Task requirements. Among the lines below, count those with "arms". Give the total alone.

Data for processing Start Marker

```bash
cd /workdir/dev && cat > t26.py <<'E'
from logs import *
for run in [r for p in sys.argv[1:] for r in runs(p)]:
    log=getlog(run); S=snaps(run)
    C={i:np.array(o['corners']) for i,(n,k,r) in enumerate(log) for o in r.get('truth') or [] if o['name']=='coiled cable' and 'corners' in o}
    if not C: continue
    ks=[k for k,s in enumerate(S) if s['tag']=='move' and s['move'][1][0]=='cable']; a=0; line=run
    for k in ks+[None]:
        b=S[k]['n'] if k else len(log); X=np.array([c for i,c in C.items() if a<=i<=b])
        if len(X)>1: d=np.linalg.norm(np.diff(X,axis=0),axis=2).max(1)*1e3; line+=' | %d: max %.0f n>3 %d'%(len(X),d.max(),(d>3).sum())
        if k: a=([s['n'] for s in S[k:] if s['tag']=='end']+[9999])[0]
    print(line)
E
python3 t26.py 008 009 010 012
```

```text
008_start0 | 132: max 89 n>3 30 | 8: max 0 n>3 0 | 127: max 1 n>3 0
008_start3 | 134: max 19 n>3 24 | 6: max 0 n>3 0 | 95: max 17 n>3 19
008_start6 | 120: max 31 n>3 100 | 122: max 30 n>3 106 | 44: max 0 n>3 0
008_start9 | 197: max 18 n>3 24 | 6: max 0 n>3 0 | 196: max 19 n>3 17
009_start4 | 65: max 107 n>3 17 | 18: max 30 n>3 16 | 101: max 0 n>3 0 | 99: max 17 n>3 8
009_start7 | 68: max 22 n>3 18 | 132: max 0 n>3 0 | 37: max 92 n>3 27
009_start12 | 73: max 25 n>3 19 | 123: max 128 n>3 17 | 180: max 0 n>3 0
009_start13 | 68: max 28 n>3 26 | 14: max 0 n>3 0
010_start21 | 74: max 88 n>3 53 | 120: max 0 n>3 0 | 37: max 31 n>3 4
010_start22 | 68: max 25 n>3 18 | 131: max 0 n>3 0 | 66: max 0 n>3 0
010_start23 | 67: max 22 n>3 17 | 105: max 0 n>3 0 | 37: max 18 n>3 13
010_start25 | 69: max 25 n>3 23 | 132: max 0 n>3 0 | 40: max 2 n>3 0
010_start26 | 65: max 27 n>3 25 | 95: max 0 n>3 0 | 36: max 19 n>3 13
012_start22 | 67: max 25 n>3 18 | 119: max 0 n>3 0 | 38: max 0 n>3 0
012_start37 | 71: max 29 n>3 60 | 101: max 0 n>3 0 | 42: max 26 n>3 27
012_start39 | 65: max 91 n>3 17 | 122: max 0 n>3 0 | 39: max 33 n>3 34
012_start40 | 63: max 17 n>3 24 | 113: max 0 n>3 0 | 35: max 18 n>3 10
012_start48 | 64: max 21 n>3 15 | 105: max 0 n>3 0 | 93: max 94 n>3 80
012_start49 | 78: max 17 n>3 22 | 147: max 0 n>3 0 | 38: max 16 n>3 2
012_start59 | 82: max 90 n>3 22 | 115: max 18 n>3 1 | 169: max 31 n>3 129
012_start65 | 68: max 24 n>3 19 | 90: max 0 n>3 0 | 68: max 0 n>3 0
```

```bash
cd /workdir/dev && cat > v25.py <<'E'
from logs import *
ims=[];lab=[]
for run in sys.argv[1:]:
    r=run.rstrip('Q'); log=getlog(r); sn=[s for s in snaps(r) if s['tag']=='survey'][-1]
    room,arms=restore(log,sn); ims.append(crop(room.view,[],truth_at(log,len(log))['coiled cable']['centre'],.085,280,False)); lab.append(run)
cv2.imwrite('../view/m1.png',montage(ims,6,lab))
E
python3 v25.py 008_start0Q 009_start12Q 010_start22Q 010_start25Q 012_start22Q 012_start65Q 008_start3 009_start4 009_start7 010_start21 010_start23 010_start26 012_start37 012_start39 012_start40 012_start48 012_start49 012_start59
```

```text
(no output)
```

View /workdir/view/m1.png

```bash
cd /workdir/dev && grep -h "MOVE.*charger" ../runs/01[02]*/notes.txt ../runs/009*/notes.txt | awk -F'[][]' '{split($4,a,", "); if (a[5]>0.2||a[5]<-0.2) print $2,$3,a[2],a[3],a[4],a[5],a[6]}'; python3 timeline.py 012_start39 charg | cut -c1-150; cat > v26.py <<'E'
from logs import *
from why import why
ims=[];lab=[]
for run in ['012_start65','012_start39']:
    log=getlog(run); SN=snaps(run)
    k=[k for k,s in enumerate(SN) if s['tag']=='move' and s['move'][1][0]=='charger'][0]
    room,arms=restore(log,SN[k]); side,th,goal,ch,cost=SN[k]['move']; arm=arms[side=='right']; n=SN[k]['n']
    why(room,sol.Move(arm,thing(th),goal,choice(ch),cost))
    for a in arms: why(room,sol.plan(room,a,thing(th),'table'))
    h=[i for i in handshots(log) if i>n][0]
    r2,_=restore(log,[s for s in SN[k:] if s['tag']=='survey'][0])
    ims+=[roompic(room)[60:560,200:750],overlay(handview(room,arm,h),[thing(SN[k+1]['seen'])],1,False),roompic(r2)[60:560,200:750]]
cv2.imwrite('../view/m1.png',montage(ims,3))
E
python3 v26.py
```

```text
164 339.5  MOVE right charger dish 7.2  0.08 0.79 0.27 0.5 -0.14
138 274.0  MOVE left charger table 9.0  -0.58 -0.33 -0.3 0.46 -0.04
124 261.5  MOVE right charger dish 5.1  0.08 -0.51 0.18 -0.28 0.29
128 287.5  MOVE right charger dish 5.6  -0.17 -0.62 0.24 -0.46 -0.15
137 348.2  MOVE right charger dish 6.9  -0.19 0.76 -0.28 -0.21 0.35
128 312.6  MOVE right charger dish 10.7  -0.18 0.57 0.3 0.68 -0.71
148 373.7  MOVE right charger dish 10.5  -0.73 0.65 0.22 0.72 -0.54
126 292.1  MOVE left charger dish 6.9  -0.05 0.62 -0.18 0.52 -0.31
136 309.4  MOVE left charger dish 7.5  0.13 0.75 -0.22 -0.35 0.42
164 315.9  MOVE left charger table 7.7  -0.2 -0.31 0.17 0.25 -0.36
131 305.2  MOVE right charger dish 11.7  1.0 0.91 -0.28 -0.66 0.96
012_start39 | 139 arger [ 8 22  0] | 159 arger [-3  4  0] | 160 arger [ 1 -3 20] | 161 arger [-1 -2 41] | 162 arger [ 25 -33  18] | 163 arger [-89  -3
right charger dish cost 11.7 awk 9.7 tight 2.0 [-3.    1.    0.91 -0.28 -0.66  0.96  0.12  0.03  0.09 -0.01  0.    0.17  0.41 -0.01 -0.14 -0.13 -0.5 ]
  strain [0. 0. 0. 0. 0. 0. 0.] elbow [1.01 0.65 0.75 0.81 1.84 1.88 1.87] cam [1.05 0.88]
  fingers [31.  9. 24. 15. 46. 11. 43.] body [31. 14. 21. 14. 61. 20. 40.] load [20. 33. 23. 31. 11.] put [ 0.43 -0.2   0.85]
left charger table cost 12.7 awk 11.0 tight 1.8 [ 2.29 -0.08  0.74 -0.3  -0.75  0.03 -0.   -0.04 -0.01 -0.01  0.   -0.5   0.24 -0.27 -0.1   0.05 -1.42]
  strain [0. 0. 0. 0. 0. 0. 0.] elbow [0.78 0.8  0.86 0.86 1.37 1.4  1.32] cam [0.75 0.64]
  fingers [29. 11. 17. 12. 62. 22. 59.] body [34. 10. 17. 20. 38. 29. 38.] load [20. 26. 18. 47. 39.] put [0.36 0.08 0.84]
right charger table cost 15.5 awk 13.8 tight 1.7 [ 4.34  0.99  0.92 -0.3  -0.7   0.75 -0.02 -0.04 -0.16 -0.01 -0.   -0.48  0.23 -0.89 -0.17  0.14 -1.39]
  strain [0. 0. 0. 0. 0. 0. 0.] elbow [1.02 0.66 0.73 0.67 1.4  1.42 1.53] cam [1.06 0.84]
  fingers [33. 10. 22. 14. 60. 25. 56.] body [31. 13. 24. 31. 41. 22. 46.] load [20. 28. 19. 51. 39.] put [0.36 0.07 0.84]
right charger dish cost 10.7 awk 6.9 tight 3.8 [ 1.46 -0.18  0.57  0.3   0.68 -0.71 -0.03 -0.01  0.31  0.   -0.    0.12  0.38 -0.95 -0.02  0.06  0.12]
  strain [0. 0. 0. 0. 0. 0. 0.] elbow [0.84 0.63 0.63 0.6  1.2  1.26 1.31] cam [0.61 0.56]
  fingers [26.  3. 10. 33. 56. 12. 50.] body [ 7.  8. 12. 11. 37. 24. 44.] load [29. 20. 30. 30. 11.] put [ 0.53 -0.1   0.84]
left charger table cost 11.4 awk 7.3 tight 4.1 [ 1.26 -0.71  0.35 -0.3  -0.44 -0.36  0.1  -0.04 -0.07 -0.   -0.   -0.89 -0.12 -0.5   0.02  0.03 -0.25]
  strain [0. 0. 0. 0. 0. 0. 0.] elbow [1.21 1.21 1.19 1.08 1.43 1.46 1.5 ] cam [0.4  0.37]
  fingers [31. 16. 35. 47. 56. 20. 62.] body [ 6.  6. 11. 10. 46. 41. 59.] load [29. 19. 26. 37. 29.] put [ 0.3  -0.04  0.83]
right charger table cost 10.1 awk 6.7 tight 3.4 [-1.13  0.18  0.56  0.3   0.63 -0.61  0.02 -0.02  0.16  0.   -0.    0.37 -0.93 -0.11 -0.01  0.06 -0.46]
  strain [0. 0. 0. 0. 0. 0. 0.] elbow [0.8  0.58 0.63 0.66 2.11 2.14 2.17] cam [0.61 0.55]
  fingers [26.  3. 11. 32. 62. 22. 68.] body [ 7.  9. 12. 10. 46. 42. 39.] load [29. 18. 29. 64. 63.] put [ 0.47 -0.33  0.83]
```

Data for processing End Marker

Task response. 3